I see two major sea changes coming due to the current financial crisis.
1) When things normalize in credit land (and it has already started normalizing, albeit very slowly), there is going to be a slew of M&A activity.
2) The next commodity bull run will be mind numbingly explosive.
Let me start with point number one. I think this whole crisis has shaken small companies to the core. Suddenly having the rug pulled out from you or realizing that your credit can be pulled at any time potentially threatening the life of your company or watching your company’s stock fall 50-75% just from panicked investors has been an eye opening experience.

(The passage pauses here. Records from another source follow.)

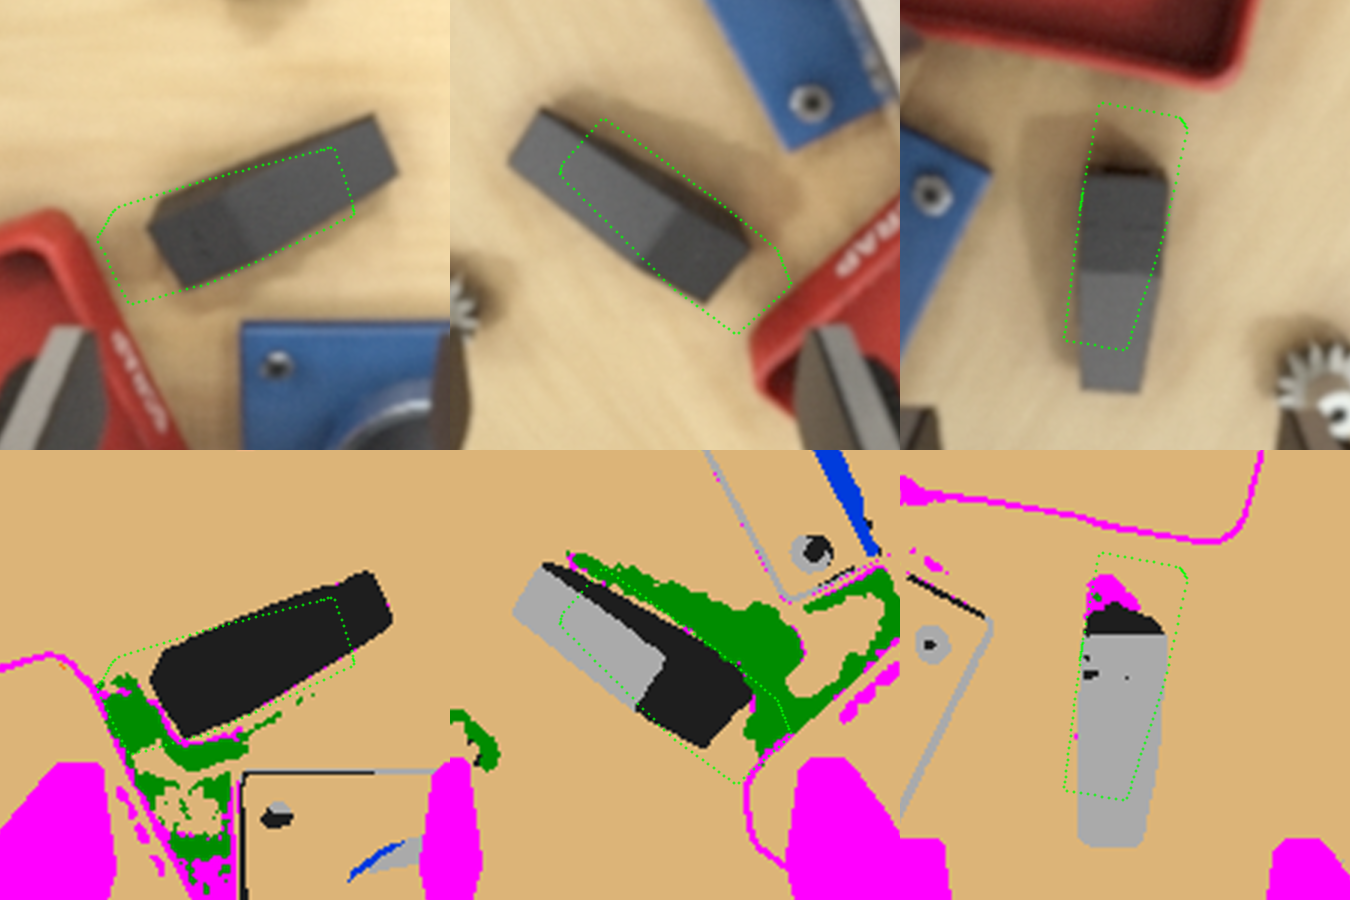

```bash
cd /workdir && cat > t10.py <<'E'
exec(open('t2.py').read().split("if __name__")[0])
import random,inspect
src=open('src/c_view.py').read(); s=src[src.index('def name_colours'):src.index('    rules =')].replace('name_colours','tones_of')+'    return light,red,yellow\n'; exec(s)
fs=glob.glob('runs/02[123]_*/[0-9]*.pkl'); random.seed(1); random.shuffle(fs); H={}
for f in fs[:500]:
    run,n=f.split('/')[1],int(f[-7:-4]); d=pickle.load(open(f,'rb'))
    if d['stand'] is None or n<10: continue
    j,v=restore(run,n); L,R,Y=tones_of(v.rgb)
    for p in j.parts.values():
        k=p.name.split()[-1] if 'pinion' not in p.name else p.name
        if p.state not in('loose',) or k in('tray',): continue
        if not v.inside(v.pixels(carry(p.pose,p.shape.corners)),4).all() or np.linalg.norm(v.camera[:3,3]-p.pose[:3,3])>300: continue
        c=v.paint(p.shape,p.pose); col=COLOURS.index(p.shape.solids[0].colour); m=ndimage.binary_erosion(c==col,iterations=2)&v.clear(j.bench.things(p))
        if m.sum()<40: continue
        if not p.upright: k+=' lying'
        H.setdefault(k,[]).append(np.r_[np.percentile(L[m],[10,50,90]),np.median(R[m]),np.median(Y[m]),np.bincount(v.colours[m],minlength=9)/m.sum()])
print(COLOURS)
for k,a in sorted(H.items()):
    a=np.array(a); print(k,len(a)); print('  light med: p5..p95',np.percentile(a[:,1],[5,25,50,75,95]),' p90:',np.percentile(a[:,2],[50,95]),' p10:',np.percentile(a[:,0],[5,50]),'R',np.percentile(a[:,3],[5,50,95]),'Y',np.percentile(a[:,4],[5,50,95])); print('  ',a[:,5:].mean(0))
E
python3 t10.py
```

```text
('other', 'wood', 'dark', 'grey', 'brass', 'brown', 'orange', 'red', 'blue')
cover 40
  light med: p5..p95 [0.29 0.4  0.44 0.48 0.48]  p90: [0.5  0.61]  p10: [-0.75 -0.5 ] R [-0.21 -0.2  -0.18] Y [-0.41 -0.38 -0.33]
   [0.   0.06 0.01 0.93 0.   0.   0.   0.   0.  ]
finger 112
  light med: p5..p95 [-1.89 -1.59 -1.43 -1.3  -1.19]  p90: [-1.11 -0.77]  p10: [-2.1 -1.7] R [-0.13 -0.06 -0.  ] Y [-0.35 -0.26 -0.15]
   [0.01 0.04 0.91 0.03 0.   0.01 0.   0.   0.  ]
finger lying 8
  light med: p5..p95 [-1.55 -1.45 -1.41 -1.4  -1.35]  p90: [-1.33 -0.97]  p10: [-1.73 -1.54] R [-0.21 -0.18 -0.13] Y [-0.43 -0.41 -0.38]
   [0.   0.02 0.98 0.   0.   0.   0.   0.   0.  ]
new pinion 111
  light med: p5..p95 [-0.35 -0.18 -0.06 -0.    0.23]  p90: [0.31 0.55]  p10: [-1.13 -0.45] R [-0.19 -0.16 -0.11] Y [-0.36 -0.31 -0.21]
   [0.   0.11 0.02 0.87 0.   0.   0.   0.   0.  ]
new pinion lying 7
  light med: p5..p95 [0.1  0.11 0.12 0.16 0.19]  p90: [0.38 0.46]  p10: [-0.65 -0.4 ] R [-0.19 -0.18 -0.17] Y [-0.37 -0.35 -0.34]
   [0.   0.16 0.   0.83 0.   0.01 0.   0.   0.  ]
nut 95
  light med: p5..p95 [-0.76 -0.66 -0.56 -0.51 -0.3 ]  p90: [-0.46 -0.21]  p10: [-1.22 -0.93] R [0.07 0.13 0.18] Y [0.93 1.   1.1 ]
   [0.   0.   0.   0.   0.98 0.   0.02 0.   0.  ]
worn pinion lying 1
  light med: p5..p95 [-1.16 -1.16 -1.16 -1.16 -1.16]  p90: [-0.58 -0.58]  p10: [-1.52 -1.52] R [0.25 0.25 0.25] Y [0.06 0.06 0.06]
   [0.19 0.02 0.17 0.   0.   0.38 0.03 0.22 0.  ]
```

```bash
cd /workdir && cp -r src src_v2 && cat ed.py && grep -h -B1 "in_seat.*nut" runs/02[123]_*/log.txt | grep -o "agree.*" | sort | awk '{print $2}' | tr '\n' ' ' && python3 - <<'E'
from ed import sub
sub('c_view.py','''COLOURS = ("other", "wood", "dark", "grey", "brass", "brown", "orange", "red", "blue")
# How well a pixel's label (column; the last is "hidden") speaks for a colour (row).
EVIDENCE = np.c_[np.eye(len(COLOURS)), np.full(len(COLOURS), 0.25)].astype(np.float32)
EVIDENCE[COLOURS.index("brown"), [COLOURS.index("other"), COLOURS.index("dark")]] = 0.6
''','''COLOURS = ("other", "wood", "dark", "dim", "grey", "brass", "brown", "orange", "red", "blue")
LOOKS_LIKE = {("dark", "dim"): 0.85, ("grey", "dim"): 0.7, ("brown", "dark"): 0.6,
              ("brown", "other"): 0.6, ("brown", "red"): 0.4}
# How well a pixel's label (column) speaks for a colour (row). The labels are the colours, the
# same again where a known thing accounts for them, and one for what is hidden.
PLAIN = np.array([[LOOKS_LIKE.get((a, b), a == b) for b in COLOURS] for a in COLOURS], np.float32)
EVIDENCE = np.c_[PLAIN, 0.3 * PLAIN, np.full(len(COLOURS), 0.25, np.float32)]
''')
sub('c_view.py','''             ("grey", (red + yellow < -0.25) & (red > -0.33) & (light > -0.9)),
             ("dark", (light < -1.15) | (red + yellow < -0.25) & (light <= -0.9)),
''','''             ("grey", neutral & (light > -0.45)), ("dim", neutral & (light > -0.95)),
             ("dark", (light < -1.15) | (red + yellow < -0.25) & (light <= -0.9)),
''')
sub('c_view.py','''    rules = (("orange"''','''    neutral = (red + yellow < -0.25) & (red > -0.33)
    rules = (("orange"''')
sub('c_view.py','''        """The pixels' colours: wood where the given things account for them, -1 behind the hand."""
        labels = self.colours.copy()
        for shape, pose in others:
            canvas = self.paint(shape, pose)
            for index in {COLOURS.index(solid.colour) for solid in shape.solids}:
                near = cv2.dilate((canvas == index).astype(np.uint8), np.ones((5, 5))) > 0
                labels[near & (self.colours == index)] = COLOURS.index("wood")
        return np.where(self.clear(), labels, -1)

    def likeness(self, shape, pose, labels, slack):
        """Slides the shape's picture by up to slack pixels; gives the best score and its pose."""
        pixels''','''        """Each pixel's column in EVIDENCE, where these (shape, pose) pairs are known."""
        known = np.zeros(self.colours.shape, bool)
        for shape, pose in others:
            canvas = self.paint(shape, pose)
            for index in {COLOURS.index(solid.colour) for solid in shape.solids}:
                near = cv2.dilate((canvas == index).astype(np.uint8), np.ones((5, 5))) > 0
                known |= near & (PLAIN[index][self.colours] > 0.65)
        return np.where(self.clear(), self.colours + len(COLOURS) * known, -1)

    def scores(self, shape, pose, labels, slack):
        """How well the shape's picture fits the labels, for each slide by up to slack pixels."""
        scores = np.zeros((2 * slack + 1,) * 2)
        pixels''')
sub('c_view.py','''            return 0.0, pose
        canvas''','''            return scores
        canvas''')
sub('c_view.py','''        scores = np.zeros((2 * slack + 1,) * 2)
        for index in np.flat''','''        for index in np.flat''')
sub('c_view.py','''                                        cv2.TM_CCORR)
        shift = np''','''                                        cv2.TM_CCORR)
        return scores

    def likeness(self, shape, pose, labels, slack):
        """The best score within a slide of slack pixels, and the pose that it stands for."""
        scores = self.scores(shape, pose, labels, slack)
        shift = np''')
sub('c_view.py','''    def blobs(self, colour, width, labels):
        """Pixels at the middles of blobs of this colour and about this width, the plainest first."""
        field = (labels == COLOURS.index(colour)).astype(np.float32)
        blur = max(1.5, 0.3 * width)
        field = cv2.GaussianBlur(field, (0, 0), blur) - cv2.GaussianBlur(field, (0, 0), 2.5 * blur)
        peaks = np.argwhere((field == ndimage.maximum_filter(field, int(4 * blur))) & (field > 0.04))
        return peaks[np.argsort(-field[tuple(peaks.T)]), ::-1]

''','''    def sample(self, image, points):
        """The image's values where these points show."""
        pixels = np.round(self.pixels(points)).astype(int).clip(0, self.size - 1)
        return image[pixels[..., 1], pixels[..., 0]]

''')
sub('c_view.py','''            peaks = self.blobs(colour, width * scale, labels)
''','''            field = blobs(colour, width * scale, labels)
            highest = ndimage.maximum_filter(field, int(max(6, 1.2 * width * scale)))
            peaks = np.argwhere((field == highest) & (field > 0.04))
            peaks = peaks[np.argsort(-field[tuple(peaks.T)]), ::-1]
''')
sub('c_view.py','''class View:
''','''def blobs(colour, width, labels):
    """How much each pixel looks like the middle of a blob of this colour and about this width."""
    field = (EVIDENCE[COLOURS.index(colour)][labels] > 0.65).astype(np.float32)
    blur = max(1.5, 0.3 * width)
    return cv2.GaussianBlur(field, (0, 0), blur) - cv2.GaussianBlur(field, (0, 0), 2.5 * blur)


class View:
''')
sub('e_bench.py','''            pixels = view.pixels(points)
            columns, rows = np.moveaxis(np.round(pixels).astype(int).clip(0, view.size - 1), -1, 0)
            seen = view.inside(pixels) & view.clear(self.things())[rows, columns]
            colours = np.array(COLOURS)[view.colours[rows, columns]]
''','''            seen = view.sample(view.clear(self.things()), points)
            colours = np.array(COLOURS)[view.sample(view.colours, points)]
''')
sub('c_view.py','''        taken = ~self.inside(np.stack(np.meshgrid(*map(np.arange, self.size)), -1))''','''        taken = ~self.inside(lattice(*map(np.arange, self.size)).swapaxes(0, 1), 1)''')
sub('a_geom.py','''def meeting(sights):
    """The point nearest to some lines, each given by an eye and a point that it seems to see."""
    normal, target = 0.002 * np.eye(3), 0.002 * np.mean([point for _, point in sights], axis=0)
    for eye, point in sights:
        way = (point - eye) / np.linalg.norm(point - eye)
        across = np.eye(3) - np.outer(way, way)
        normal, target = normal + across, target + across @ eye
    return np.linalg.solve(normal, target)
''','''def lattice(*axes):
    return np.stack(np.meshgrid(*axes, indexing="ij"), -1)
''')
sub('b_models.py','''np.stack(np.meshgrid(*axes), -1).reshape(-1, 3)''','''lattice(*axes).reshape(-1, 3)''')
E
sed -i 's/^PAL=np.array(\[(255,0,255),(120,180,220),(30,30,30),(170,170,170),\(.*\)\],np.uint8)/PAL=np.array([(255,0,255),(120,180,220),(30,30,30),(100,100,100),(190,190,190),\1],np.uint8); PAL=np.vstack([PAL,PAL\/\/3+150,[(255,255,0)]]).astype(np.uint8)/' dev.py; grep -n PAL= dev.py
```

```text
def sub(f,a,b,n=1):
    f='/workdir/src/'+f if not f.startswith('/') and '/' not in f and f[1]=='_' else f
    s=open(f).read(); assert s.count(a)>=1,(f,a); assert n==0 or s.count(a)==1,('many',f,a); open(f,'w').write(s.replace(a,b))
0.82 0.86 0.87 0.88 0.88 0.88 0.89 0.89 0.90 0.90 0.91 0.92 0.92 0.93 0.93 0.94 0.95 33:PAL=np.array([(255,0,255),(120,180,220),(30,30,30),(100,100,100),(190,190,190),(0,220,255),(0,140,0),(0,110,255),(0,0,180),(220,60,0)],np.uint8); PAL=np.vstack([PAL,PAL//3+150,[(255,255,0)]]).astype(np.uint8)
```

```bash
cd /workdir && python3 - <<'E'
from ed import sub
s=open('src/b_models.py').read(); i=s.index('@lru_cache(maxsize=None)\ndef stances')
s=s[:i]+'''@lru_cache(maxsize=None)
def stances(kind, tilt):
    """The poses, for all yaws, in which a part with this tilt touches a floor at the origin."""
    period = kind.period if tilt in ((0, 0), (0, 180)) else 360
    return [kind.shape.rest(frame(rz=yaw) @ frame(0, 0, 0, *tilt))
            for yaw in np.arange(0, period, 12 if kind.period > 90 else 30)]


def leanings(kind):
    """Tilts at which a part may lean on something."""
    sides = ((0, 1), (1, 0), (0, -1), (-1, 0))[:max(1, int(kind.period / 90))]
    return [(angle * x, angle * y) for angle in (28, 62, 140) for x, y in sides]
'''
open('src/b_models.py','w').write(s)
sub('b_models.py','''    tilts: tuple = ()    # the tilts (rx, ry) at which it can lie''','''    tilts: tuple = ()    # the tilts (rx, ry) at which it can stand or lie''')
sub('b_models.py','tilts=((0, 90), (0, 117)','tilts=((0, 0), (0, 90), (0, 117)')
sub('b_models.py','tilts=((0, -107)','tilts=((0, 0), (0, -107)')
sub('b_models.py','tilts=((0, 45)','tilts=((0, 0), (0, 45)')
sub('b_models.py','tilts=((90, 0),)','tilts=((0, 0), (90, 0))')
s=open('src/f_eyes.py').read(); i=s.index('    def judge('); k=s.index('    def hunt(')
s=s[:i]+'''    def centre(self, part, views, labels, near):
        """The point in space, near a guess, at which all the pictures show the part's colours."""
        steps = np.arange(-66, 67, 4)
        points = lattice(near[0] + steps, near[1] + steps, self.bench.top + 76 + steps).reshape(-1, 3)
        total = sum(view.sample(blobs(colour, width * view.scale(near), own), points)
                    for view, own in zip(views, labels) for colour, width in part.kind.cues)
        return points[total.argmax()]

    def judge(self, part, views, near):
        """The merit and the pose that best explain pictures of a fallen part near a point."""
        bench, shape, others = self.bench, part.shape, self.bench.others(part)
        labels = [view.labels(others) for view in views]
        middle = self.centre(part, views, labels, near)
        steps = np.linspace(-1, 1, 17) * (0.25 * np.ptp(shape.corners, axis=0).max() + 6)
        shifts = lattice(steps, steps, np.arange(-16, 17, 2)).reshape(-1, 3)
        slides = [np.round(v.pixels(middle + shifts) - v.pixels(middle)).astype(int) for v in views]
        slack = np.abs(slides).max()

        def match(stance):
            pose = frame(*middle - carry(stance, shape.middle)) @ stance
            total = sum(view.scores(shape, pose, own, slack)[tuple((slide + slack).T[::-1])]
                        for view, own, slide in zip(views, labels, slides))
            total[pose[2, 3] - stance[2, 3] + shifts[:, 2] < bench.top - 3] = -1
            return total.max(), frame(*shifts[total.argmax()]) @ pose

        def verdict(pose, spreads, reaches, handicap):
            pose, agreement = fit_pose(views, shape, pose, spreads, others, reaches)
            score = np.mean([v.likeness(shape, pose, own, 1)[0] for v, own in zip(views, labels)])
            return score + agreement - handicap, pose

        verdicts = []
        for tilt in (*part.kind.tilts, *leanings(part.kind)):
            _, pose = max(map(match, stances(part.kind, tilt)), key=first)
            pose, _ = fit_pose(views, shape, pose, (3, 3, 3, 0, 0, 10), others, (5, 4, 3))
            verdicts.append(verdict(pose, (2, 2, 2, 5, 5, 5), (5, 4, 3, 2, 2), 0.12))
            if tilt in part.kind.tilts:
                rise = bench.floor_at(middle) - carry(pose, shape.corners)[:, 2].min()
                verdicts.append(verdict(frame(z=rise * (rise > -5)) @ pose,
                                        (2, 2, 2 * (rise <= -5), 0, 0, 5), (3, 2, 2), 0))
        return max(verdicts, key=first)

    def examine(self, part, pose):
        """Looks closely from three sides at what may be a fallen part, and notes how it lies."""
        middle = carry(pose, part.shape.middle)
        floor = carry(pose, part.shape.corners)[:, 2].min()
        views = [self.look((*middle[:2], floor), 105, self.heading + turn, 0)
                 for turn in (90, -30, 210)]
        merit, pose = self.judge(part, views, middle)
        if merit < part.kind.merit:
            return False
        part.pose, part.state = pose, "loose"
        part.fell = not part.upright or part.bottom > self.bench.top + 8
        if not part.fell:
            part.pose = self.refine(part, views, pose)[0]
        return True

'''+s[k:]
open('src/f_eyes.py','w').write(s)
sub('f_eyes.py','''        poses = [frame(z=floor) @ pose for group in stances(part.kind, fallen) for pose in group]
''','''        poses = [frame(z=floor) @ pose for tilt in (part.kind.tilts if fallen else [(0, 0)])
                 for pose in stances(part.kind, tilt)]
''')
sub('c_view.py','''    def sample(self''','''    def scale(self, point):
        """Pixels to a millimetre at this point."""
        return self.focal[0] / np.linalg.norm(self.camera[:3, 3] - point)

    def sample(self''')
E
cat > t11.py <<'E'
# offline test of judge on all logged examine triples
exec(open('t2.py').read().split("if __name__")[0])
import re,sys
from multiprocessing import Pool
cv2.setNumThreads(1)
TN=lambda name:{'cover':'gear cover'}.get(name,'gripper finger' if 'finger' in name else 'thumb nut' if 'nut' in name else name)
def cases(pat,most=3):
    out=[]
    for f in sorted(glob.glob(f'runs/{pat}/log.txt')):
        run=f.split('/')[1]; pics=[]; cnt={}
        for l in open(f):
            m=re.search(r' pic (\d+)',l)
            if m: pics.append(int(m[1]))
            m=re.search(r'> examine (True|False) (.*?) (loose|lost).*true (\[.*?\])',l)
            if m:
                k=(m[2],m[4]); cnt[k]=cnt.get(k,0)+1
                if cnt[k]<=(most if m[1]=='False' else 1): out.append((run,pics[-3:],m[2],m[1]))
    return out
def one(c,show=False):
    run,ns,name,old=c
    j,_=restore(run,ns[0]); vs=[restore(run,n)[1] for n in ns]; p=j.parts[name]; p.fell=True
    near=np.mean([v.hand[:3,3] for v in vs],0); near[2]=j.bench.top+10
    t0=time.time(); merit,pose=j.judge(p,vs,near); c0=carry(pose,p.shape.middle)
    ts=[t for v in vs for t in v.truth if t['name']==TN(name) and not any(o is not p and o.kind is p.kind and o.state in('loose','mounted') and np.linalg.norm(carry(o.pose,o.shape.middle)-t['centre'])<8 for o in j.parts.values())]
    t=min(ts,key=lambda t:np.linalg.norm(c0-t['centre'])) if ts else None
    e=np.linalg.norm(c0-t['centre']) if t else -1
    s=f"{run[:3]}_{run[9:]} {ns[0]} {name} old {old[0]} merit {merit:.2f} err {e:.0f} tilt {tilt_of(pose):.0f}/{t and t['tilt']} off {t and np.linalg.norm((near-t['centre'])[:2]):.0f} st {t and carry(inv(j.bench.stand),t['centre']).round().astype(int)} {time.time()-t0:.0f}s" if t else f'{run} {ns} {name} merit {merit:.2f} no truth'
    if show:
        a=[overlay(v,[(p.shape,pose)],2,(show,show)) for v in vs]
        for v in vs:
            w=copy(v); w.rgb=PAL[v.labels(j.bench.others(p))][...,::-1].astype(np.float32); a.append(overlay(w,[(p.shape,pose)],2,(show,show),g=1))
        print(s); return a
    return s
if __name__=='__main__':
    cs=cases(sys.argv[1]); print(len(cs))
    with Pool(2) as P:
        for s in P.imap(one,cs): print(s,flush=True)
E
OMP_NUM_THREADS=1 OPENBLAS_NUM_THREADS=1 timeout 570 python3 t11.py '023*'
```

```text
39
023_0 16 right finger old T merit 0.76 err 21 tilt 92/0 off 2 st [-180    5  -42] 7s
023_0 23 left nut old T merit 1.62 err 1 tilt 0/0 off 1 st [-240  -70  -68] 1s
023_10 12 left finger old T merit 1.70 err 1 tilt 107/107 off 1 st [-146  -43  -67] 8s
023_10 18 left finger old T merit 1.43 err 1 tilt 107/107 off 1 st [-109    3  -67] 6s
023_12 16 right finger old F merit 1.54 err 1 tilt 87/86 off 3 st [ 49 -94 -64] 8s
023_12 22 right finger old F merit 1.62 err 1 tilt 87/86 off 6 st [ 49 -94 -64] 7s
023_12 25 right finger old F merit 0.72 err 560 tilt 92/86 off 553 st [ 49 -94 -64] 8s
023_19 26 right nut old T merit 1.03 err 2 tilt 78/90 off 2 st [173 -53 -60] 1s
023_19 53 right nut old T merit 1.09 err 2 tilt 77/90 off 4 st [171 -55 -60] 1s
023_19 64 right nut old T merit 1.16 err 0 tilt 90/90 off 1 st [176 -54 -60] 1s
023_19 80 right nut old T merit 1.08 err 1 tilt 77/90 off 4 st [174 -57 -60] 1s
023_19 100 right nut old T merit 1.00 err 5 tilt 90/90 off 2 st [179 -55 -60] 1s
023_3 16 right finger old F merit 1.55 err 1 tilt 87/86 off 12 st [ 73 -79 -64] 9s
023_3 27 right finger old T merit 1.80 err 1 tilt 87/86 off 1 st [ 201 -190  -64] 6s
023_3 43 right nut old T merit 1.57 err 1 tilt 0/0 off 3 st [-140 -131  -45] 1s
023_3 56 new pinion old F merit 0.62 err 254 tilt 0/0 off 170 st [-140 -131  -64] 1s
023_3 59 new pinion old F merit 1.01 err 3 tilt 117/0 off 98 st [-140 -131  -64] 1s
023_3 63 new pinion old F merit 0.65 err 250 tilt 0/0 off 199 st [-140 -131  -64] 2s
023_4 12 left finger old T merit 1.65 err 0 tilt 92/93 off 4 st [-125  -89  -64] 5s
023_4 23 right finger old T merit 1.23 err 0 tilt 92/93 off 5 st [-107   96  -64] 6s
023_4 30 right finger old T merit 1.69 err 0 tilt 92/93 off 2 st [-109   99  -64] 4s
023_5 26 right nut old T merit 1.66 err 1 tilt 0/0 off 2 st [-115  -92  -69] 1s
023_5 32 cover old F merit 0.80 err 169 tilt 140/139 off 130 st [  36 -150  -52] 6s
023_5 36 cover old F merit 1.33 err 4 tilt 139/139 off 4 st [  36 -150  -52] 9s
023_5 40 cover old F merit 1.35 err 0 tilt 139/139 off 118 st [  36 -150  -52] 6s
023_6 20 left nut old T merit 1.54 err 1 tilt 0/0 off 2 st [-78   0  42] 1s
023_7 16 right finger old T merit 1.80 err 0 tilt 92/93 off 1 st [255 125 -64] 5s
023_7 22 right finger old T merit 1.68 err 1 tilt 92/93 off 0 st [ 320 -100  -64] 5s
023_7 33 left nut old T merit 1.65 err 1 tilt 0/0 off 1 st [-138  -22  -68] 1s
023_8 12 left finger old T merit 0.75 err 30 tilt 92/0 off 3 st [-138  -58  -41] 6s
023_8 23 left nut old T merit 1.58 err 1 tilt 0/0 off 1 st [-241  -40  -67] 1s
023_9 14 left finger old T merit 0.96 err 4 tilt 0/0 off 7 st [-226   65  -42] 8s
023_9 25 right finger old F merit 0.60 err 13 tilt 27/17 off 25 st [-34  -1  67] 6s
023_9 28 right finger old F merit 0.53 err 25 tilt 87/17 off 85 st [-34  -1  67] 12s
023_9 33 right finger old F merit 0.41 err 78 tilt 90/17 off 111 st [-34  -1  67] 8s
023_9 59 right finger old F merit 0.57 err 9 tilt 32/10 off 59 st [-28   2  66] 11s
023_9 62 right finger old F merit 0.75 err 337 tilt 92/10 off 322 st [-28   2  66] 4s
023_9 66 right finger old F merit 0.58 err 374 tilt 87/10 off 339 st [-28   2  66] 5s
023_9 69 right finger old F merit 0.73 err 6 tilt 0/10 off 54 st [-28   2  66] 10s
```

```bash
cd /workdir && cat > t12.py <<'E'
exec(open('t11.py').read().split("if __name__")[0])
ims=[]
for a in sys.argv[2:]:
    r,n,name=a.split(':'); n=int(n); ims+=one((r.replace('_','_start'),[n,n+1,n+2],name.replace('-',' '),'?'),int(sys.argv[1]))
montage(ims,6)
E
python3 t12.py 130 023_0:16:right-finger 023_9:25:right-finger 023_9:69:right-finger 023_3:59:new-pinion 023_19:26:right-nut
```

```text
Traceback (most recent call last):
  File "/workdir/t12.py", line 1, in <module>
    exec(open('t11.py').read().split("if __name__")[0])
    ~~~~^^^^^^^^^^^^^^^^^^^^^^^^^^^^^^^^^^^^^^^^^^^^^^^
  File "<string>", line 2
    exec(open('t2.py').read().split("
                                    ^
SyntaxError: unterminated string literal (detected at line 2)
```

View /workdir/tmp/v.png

I’m guessing a lot of small to medium sized businesses are going to be looking for larger companies for protection or will start merging with other smaller companies to gain scale and size. I think this will start to happen in q1 or q2 of next year after a couple of mergers are announced before year end.
The second point is based upon the printing of money and debasing of currencies from every major government in the world, combined with the fact that we are still in relatively short supply for most commodities once the world starts to grow again, I think the next run in commodities will be enormous. And trust me one day the world economy will grow again. Unfortunately for the world, production was just getting ramped up to meet demand when the bottom fell out on commodity prices and worse the bottom fell out for financing. I’m guessing many levered commodity companies are going to go under or will not be producing from projects any time soon due to current market conditions. Further, it has become very, very expensive to start new projects from copper to iron ore to oil. The cost of lifting these commodities from the ground has soared, causing the break-even to be much higher than in the past. All of these factors will put a floor on commodity prices much higher than in past. And when the next run starts look out.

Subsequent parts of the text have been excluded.